SWIMMING TO ANTARCTICA

by Lynne Cox

Pub Date: Jan. 1st, 2004
ISBN: 0-375-41507-6
Publisher: Knopf

An awesome study in immersion from long-distance swimmer Cox.

Pools never seemed enough for the author as a girl: too confining, without room to stretch her frame, no rhythm or tempo to the water. Cox had her first experience with wide-open water in bad weather before she reached her teens; she felt exultant, and the experience had the inevitability of a calling. Here, she recounts those early days in melodiously bright prose—at times a little too bright (“I loved gathering brilliantly colored leaves in fall, and building snow caves in the winter. But I knew that I wanted to be a great swimmer”), but mostly a satisfying counterpart to the punishing conditions.

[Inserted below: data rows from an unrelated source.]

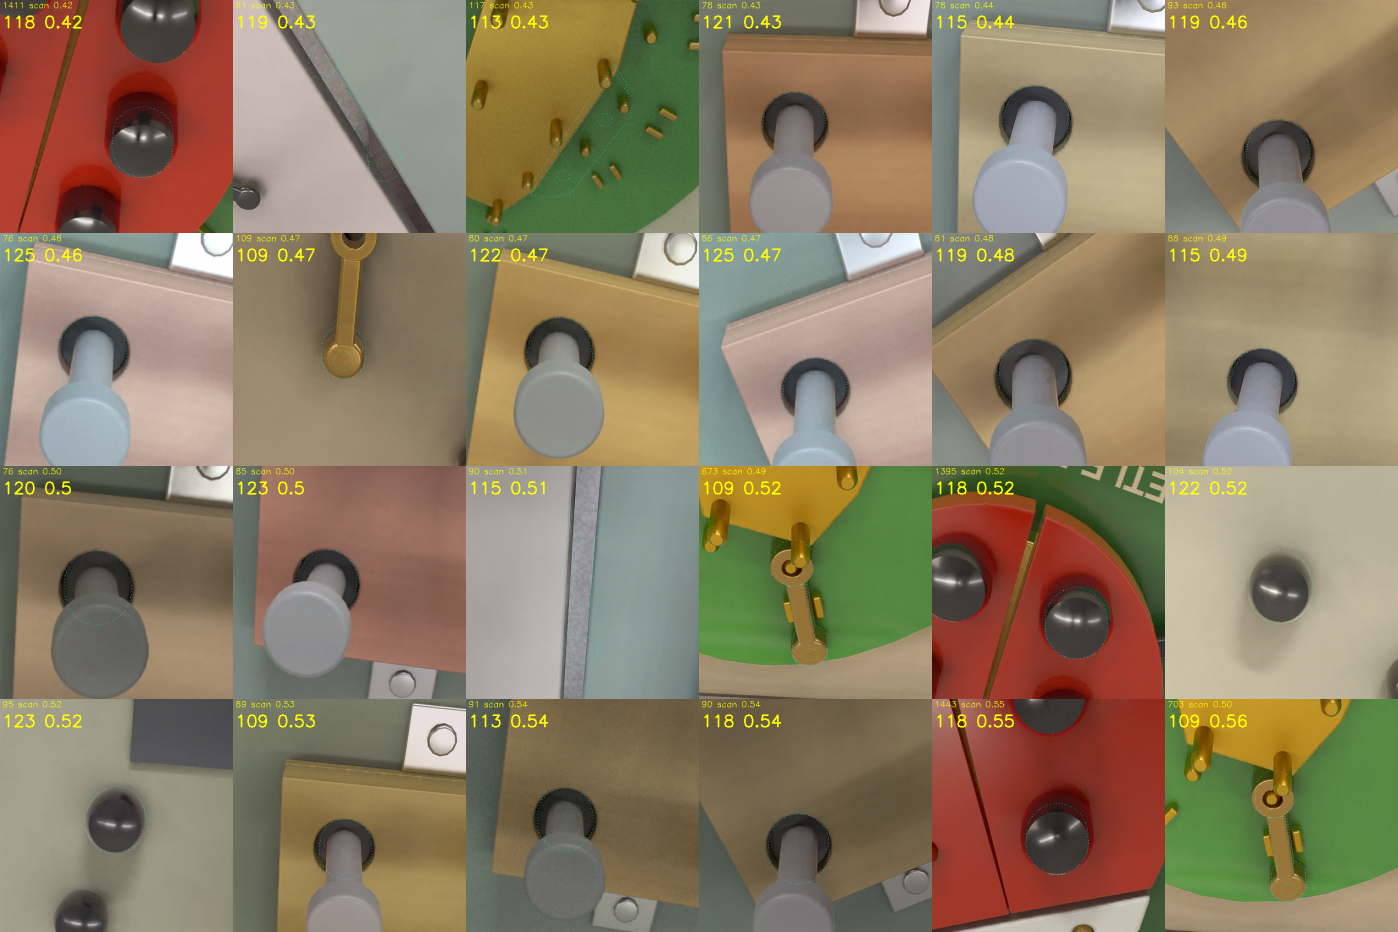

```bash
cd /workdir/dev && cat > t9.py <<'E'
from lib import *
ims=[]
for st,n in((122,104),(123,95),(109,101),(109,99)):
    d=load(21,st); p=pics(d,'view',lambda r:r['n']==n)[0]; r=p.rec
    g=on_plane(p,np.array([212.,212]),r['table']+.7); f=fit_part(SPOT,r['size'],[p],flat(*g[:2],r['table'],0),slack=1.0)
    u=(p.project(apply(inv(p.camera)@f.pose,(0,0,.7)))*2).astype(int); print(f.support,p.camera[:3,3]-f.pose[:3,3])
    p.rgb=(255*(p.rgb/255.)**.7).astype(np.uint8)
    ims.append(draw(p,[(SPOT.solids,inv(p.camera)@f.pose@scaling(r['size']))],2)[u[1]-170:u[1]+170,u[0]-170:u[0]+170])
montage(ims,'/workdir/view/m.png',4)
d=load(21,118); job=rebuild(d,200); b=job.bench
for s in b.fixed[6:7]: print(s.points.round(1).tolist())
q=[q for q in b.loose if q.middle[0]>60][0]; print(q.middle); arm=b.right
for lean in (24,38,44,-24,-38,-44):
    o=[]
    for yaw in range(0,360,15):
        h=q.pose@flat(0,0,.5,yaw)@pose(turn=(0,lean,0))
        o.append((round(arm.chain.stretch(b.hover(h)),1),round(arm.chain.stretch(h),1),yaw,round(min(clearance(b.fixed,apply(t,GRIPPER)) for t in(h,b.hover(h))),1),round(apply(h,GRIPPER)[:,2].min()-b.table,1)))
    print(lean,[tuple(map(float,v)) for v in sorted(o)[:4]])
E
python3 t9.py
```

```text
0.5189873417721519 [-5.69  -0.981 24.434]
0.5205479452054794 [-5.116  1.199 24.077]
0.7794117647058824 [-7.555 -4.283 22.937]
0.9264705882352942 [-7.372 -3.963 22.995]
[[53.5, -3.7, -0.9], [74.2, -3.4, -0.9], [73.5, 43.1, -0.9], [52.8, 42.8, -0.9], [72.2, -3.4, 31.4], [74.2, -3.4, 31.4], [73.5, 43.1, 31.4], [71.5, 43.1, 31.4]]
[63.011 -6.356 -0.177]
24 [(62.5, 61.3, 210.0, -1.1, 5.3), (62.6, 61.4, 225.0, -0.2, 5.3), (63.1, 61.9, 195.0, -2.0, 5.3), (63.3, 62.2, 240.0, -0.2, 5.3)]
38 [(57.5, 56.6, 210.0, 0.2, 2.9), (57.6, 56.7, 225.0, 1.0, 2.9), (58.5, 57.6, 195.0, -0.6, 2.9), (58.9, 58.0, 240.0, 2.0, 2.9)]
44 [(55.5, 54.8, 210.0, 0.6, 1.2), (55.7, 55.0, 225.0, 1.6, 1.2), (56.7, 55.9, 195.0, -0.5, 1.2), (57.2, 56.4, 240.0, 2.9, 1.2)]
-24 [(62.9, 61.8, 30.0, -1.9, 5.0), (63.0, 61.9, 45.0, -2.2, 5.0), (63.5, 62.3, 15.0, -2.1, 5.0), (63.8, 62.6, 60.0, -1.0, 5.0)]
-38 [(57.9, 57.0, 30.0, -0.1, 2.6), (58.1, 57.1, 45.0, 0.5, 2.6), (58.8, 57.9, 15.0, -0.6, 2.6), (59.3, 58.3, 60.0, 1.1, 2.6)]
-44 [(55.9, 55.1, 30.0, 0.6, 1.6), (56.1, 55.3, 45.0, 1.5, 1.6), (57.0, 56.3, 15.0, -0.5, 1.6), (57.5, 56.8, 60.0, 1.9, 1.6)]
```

At first, the swims were long and hard, though Cox had an ace up her sleeve: as one doctor explained, “Your proportion of fat to muscle is perfectly balanced so you don't float or sink in the water; you're at one with the water.” She tore up the record book in terms of times and first crossings, meanwhile learning that it was not just about swimming, but also about logistics and contending with stuff in the water, like garbage, dead rats, the slipstream of tankers, and creatures of the deep. (Off the Cape of Good Hope, one of her tenders mentioned, “a twelve-foot bronze whaler shark came out of the kelp for you. He had his mouth open all the way.”) Cox’s early, unfeigned innocence—as she completed her record-shattering English Channel swim, she noted that she’d never been to France before—was slowly eclipsed by a determination to confront the iciest of waters. Her mile-long swim in 32-degree water off Antarctica was a (literally) mind-boggling investigation into extremes, but Cox wanted to do more than test limits of human endurance; she also aspired to serve as an ambassador of peace in her swims across international waters.

An otherworldly existence brought hugely to life.